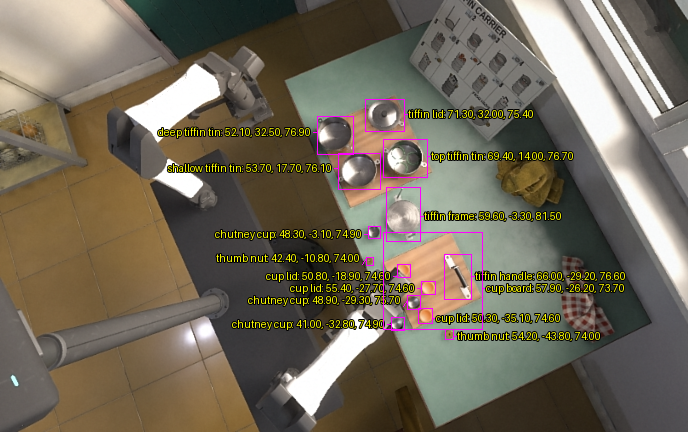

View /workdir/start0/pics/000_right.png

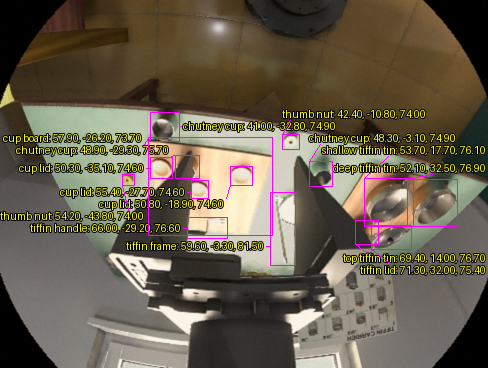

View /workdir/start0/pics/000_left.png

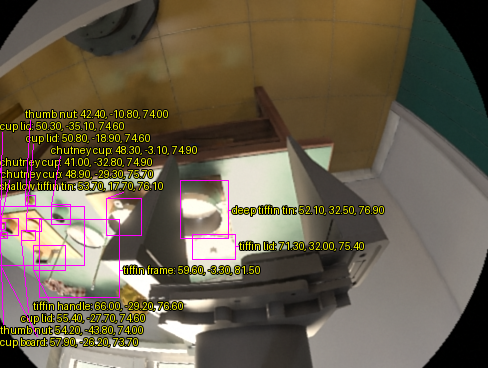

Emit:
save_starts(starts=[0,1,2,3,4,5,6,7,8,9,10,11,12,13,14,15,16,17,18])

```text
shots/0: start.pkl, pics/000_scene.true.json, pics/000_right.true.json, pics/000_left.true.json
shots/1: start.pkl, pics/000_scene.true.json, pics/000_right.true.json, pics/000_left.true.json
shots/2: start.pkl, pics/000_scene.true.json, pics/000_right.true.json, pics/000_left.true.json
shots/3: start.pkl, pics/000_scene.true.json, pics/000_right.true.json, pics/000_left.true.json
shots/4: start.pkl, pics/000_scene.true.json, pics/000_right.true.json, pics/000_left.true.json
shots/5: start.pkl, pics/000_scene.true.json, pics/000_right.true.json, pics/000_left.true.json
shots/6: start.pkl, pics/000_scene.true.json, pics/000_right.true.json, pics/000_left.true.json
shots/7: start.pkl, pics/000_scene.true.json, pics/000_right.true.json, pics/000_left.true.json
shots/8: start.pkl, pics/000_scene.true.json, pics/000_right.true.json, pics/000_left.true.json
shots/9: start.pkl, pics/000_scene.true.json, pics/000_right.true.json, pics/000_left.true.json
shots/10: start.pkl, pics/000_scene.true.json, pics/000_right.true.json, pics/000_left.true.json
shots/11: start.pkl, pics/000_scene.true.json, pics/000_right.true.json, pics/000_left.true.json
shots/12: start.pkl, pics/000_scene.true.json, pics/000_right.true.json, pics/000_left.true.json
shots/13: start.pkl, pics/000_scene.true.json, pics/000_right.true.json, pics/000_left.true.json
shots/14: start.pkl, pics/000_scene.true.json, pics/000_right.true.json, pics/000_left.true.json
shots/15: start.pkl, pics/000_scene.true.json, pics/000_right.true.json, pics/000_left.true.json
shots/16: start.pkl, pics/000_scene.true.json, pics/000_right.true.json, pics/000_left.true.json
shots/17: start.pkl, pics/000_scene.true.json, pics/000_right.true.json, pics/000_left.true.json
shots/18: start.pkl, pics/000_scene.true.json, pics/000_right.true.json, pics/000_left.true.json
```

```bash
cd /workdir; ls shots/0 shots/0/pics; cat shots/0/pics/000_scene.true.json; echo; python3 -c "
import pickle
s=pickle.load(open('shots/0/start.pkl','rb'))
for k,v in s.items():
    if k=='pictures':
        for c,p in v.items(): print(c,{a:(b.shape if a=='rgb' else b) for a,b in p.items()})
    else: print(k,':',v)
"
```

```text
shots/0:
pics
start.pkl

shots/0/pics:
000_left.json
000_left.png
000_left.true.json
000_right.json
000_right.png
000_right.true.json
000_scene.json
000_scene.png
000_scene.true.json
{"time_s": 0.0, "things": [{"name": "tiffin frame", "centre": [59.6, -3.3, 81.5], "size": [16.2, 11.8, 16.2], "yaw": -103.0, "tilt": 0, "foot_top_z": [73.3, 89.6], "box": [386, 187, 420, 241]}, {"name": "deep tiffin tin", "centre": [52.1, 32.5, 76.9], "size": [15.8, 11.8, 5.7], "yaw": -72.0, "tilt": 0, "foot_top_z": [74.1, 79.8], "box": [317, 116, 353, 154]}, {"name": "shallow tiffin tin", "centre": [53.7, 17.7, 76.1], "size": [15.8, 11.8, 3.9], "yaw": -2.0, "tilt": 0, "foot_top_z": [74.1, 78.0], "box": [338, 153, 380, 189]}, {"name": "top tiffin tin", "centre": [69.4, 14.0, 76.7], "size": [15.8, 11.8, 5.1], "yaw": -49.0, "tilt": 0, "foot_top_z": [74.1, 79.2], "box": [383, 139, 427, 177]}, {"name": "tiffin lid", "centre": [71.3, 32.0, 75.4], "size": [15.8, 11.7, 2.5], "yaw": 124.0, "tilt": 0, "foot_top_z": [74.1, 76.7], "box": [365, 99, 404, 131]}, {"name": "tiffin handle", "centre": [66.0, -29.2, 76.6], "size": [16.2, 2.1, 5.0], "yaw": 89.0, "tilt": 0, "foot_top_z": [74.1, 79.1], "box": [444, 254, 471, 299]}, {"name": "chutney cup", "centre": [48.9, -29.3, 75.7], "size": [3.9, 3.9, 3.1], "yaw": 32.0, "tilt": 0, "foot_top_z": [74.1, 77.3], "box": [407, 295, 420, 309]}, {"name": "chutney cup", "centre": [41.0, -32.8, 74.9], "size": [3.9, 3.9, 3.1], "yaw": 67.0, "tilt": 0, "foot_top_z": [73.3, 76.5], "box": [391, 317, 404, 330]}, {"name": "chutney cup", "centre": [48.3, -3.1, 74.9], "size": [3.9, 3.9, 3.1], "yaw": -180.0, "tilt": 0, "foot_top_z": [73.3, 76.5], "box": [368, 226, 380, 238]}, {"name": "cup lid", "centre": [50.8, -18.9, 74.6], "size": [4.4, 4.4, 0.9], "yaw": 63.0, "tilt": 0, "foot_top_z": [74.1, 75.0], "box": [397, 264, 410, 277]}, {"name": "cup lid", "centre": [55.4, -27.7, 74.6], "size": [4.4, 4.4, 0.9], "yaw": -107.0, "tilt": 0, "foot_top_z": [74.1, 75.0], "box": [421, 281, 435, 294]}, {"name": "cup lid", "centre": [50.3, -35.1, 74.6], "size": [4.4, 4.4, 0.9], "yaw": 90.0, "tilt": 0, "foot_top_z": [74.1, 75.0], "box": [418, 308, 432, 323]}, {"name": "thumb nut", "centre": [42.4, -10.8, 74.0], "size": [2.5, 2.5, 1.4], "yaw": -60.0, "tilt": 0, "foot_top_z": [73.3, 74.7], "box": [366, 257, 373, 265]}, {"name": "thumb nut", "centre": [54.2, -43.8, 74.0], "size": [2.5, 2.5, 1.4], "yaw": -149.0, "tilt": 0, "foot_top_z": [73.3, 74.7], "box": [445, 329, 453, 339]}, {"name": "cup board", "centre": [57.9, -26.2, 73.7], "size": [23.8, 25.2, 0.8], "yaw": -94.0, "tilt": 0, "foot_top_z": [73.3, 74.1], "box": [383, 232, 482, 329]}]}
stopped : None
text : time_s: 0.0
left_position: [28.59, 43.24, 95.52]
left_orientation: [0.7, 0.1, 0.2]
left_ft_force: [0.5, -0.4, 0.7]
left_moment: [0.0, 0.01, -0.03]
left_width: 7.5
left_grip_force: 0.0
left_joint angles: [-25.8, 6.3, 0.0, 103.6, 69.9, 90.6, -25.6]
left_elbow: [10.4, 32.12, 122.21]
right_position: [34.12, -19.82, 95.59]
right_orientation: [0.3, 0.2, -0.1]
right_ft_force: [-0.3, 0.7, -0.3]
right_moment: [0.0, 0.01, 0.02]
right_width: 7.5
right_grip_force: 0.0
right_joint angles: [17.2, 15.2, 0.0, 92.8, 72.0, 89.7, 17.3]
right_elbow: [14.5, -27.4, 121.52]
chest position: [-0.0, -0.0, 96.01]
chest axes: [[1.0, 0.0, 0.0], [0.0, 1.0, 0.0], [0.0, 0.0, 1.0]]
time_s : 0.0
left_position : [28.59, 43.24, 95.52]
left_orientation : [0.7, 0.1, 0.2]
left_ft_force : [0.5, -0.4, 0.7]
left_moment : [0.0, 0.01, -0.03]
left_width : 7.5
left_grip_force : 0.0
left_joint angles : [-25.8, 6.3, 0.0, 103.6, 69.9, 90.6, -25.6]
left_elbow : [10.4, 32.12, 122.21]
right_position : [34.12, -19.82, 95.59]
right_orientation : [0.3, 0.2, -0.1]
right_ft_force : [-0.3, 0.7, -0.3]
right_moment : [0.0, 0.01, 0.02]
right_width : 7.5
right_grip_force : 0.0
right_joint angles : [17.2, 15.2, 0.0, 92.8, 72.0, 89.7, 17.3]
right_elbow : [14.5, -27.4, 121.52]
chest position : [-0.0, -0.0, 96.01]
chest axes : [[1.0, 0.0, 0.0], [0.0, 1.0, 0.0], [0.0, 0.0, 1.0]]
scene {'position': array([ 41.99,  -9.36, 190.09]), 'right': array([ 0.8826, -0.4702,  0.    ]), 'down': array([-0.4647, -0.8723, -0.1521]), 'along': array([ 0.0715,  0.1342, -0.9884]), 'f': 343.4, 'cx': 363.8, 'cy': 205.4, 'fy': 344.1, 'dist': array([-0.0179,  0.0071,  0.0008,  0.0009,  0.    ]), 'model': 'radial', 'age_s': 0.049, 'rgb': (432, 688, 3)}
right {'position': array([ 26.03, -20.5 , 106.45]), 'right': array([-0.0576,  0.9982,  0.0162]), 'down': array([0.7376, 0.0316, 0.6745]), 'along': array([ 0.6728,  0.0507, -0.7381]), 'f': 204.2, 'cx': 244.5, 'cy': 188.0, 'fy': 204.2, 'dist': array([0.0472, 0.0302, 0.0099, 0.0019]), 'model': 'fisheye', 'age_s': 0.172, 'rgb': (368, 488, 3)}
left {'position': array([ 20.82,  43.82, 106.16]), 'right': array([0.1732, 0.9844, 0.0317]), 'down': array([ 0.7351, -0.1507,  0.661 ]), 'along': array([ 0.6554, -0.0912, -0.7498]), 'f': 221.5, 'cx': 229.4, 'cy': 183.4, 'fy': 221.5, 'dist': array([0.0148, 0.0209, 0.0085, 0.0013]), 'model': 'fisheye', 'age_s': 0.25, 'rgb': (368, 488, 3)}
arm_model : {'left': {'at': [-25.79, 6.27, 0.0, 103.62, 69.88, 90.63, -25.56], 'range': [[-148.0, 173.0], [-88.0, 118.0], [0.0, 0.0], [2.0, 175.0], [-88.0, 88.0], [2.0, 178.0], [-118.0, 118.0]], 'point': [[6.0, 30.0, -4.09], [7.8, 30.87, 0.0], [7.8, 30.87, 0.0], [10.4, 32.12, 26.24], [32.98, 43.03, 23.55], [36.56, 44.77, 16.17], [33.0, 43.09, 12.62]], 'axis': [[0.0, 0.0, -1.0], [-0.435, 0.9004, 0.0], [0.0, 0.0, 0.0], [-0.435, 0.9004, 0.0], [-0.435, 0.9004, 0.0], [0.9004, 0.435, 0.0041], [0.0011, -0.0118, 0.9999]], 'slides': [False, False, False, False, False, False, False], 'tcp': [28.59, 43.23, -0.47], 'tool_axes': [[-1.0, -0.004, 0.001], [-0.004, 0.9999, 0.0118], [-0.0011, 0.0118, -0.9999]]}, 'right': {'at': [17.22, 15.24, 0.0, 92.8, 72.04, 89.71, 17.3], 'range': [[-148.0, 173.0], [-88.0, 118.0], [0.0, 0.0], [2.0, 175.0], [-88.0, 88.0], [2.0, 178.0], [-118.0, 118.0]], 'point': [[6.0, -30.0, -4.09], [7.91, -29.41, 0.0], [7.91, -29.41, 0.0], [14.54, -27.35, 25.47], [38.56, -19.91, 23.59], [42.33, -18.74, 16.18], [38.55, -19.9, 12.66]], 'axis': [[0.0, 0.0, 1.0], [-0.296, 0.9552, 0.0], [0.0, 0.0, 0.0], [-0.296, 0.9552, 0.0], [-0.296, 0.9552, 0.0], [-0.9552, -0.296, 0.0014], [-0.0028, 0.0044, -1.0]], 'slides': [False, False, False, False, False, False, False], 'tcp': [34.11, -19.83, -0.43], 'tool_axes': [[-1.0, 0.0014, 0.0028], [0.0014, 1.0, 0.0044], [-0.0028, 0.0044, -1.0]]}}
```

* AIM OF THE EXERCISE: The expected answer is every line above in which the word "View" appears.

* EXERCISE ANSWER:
View /workdir/start0/pics/000_right.png
View /workdir/start0/pics/000_left.png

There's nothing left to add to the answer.